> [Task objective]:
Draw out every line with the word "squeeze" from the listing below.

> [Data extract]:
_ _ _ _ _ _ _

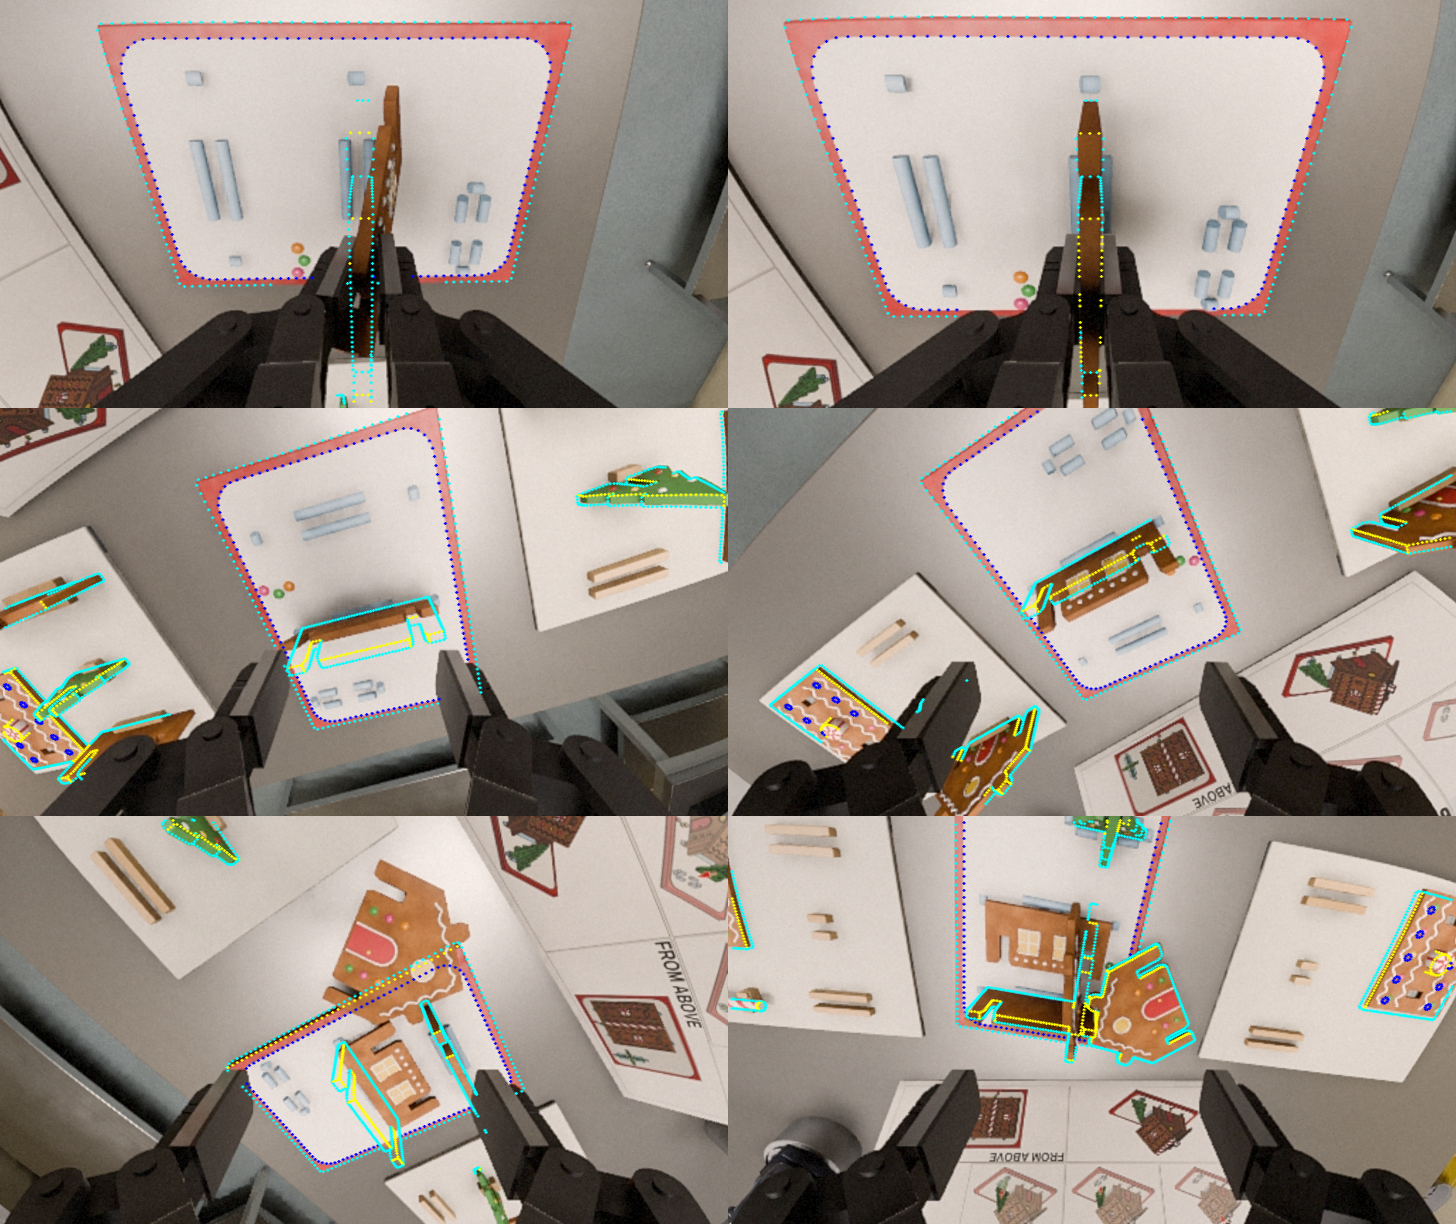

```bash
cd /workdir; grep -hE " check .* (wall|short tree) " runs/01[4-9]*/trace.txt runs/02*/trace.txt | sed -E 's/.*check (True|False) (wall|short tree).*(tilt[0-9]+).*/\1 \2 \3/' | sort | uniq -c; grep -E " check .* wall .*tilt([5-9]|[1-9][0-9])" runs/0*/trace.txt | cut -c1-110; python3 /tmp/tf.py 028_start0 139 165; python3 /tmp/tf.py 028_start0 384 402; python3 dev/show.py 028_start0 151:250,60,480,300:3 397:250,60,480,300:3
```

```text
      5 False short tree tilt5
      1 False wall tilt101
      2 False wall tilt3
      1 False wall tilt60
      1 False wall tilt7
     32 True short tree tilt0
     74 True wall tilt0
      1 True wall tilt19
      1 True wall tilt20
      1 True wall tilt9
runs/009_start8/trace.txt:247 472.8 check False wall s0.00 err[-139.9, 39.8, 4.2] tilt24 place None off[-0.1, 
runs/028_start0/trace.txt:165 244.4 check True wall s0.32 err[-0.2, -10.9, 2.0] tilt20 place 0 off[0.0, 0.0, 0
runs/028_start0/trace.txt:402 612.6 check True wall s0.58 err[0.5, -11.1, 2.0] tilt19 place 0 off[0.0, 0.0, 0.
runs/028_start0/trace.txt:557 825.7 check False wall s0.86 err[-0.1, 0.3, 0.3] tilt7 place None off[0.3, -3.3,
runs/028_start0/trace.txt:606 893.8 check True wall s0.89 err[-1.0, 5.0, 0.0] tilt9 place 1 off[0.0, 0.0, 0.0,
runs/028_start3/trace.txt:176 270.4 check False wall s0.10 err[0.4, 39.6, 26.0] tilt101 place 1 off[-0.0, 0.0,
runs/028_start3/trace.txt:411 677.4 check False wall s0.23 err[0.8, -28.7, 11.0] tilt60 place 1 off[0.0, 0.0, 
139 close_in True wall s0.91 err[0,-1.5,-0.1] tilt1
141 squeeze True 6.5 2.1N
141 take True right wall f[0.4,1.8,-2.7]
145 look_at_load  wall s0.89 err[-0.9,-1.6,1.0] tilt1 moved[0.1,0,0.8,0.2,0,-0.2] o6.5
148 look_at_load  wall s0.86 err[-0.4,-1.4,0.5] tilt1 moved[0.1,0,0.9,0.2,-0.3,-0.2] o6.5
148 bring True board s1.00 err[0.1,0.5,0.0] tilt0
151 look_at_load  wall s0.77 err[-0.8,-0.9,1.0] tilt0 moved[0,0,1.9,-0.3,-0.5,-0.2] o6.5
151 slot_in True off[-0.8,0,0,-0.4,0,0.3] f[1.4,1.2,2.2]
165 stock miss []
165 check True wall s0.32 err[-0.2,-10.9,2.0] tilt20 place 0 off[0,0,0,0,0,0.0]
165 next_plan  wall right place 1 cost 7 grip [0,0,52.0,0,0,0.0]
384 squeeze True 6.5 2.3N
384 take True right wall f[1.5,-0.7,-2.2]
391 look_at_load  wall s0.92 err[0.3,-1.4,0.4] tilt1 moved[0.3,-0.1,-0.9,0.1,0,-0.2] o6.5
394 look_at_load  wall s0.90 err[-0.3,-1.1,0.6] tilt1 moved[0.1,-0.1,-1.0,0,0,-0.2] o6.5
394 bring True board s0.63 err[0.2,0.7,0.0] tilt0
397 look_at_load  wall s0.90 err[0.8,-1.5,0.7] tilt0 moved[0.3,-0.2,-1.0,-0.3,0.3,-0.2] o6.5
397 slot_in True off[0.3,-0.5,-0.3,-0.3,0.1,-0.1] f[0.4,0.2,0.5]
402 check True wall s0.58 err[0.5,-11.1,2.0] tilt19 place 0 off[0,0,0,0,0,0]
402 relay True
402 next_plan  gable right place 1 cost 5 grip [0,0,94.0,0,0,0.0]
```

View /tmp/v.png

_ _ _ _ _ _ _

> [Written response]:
141 squeeze True 6.5 2.1N
384 squeeze True 6.5 2.3N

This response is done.